Despite the 3.4% decrease in property repayments, asset finance increased by 4.2%, motor finance saw a 4% increase and invoice finance increased by 3.6%, contributing to £7.5bn of the £8.8bn in H1 2022 to the closing loan book and operating lease assets.

Winterflood saw a decrease in business with economies reopening and lockdown retail traders returning to the office.
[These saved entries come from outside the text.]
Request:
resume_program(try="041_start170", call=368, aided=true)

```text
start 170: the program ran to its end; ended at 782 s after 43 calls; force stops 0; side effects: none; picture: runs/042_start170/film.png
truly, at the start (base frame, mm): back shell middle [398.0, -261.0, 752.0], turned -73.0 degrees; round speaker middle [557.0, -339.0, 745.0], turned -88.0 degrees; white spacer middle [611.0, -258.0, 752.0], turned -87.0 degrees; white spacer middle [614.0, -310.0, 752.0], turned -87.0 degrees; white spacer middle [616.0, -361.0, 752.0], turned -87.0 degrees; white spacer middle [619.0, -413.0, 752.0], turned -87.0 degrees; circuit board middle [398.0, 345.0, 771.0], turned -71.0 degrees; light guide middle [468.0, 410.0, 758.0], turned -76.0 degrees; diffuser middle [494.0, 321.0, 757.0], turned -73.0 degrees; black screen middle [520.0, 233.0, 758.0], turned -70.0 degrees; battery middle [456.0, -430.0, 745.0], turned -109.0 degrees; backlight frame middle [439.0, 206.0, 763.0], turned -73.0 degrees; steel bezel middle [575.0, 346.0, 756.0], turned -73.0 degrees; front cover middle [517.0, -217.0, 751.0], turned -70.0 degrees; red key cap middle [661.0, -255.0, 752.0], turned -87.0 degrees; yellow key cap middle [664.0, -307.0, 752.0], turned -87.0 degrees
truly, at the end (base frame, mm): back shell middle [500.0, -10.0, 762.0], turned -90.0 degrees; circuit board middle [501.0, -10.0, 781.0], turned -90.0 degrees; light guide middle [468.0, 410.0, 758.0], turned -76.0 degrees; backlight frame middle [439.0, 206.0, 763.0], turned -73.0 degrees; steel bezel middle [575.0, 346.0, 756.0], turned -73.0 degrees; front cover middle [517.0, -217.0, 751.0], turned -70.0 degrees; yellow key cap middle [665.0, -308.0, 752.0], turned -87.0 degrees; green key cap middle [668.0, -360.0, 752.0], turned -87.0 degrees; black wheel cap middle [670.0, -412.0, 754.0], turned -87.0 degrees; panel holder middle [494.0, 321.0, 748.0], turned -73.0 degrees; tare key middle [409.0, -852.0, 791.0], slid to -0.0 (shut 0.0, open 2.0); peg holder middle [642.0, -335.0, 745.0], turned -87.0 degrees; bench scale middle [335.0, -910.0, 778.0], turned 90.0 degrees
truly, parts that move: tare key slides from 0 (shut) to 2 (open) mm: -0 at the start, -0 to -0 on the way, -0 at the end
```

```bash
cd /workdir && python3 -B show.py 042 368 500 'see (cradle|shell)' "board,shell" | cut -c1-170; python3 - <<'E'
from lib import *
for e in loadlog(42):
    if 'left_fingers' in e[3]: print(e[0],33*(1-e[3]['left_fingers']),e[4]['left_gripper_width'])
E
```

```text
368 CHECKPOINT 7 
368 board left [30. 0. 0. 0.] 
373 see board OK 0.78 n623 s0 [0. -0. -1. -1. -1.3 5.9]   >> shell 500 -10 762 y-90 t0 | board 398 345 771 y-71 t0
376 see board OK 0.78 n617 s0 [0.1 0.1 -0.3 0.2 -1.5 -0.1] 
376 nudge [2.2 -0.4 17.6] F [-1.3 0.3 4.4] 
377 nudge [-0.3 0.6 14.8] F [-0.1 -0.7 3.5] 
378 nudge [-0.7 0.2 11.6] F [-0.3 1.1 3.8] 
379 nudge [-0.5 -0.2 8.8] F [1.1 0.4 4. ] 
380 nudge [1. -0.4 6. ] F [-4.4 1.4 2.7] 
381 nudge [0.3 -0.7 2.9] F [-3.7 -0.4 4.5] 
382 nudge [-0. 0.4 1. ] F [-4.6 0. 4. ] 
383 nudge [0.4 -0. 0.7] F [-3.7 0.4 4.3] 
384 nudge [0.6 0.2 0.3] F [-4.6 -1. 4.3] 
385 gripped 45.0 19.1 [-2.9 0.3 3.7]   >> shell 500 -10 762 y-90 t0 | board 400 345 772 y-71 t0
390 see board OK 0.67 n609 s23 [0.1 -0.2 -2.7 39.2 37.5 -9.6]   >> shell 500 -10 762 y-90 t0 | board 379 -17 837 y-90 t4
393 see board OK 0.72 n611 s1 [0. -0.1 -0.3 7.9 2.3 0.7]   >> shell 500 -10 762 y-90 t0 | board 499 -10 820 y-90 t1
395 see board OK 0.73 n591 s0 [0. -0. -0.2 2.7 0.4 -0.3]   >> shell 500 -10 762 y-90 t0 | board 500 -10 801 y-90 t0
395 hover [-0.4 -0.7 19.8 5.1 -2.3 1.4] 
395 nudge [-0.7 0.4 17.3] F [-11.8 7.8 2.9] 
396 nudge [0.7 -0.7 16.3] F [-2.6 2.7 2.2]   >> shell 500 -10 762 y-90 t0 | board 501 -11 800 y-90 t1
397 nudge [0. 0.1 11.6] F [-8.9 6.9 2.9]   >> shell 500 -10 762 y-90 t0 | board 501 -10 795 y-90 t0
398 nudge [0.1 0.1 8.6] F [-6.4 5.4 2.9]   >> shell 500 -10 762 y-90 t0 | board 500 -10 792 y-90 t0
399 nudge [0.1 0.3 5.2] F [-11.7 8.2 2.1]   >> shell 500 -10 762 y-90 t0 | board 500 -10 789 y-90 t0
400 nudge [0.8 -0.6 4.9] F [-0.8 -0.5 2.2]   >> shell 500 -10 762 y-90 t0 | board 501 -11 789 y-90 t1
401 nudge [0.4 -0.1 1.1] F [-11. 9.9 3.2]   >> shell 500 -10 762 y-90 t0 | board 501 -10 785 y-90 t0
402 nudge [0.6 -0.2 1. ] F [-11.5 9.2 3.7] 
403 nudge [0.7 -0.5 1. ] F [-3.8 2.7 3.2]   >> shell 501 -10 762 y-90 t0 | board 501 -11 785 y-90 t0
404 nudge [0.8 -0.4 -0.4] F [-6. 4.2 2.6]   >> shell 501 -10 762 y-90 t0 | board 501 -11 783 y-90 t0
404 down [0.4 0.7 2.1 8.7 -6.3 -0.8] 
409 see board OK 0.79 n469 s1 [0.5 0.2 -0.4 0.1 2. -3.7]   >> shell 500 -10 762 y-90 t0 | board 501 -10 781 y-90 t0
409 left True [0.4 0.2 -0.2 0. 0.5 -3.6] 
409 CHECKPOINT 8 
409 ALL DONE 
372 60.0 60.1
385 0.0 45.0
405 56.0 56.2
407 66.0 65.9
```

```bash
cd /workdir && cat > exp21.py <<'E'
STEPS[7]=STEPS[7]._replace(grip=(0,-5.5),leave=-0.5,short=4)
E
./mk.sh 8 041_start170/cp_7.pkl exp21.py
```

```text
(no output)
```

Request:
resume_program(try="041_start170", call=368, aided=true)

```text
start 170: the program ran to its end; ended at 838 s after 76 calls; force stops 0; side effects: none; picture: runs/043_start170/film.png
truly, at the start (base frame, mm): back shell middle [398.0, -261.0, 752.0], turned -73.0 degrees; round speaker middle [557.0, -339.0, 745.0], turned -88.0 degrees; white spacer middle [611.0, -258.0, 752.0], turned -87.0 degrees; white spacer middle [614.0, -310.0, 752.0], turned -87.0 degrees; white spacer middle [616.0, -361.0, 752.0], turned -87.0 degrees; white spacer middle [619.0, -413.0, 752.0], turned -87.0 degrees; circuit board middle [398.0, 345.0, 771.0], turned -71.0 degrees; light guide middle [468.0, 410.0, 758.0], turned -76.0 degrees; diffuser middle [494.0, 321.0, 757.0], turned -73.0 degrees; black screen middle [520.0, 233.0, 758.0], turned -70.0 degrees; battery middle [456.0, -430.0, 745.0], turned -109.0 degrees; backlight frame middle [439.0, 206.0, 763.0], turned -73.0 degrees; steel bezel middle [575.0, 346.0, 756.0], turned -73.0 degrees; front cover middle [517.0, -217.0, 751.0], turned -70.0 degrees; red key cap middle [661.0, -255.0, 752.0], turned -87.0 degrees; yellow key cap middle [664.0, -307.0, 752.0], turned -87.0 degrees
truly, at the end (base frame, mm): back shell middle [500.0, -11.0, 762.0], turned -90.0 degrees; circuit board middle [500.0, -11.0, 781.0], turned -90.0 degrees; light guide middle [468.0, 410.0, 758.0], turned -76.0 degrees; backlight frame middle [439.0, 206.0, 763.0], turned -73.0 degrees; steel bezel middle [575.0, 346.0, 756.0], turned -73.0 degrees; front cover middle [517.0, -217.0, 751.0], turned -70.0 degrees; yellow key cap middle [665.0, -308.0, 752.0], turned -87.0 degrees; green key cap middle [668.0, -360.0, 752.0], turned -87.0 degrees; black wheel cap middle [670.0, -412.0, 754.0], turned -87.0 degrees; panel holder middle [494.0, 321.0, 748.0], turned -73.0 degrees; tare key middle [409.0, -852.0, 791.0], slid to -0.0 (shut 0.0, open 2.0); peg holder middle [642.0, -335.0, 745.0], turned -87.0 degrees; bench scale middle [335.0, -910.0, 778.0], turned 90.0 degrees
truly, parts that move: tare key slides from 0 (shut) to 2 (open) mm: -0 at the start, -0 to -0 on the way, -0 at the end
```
Winterflood operating profits saw a massive decrease from £34.2m in H1 2021 to £8.8m in H1 2022.

The ROE for the firm is 12.2% and CET1 ratio is 15.1%.

The interim dividend increased from 18p to 22p in H1 2022 with the firm recovering to the state prior to the pandemic.

“We are pleased to declare an interim dividend of 22.0p, returning to the pre-pandemic level and reflecting the group’s strong underlying performance and continued confidence in our business model,” said Sainsbury.

“Looking ahead, we are mindful of the highly uncertain external environment, including the impact of increasing geopolitical tensions and rising inflation on our customers and wider financial market conditions.”

“Nevertheless, we remain well placed to continue delivering on our long track record of profitability and disciplined growth.”

Close Brothers shares were trading down 6.6% to 1,128p in broad market sell off on Tuesday.